The page starts off in the middle of a quote--Jimmy Carter’s response to Playboy reporter Robert Scheer, who had asked him whether his Baptist faith would predispose him towards harsh, top-down legislation. Carter denied this, hotly, pointing out that his faith would actually prevent him from taking advantage of his power as an elected official. Unlike Nixon, Carter would never be caught
distorting the truth. Not taking into consideration my hope for my strength of character, I think that my religious beliefs alone would prevent that from happening to me....1
On September 11, Robert Scheer and Playboy editor Barry Golson appeared on the Today show to talk about the interview. On the same day, they sent a copy to Carter’s headquarters. Journalists covering the Carter campaign also received copies. Although the interview was not due to come out until October 14, Playboy released Carter’s remarks to the Associated Press and NBC Nightly News on September 20, a decision which allowed newspapers to pick and choose their quotes. The Los Angeles Times quoted his interview extensively, headlining it “Carter Admits to ‘Adultery in my Heart’.” The New York Times called the confession of lust and mental adultery “unusually candid for a Presidential aspirant.” 2 On September 23, Lee Dembart of the Times pointed out that the full interview was “much less stunning than the few excerpted quotations imply.”3 However, those three or four sentences from the multi-part, nine-page interview continued to be quoted and requoted for the next three weeks. By the time the full interview was published in Playboy, the entire four-part, nine-page article had been labelled the “Lust in his Heart Confession.”

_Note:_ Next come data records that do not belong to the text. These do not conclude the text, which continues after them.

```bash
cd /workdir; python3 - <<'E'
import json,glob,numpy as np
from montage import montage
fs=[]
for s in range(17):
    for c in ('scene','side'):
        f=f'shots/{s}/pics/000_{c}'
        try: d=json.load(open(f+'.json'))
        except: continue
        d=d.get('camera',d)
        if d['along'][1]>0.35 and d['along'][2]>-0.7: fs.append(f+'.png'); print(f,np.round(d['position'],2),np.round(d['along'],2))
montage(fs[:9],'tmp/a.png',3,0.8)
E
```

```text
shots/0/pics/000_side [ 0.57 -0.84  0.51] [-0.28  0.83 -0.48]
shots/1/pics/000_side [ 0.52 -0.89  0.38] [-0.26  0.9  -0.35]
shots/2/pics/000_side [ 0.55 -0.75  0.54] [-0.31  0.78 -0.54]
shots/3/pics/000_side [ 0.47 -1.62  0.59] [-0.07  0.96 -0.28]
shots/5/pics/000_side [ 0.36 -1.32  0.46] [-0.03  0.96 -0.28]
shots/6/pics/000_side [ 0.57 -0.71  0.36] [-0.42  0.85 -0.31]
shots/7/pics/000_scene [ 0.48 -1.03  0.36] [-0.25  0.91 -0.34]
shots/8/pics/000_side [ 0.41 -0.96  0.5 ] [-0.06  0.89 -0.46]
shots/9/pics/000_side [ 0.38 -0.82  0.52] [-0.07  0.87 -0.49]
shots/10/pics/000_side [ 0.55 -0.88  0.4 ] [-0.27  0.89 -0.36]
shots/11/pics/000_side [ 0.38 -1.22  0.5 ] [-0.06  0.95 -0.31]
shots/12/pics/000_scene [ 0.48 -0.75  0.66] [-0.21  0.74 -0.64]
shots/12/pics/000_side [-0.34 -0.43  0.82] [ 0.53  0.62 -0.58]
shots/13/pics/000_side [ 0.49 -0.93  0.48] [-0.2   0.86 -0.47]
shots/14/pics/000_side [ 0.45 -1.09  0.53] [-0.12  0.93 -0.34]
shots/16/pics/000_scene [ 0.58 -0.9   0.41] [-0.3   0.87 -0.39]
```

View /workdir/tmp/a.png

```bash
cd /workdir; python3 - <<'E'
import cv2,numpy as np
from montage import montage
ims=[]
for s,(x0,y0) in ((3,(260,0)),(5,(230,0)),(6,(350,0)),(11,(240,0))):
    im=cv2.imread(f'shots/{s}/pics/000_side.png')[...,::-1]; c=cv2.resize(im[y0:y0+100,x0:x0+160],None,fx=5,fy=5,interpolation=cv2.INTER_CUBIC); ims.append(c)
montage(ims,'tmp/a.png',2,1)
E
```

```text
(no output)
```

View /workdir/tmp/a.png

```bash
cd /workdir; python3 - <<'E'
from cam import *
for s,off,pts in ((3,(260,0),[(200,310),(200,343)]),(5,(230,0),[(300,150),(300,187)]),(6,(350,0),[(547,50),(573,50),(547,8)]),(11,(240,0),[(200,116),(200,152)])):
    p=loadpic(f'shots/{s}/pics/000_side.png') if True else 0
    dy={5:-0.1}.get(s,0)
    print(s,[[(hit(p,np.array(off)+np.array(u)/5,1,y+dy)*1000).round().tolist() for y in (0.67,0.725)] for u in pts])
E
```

The results of the interview, according to the chairman of the Georgia Democratic Party, were “Bad, bad, bad....uniformly negative.”4 The numbers bear him out. As a reward for his willing confession of moral fault, Carter lost 15 percentage points in national polls.5 His lead--the “largest ever recorded in a presidential race”--was wiped out.6
Unlike Kennedy, Carter was concealing nothing. Unlike Kennedy, Carter was placing himself in the shoes of his followers. Unlike Kennedy, Carter was admitting that he was essentially flawed and fallen, without trying to explain his way out of moral responsibility for his actions. And if anyone was sympathetic to Carter’s desire to confess the sins of his heart, it should have been his Protestant Christian supporters.
The results of Carter’s confession were “bad, bad, bad” because he violated the second principle of successful confessions. He confessed to lust in the pages of Playboy--a horrendously bad idea.
Consider the setting of Carter’s admission that he had lust in his heart. The interviewer, Robert Scheer, saw Carter’s faith as a source for possible rigid top-down legislation, and he was asking Carter for reassurance that Carter would not use power granted to him by the voters for his own gain. In Scheer’s case, the “gain” in question was legislation based on Carter’s Baptist principles. Scheer’s questions reflected the democratic fear that an elected official would wield his power for personal gain (in this case, religious dominance); Carter’s insistence on his sinful heart was an attempt to reassure Scheer that this abuse would never happen. Carter sensed that a confession of moral fault would achieve the purpose of showing voters that he was “one of them,” rather than a man who would use an inborn superiority--in this case, a moral superiority--to support autocratic legislation.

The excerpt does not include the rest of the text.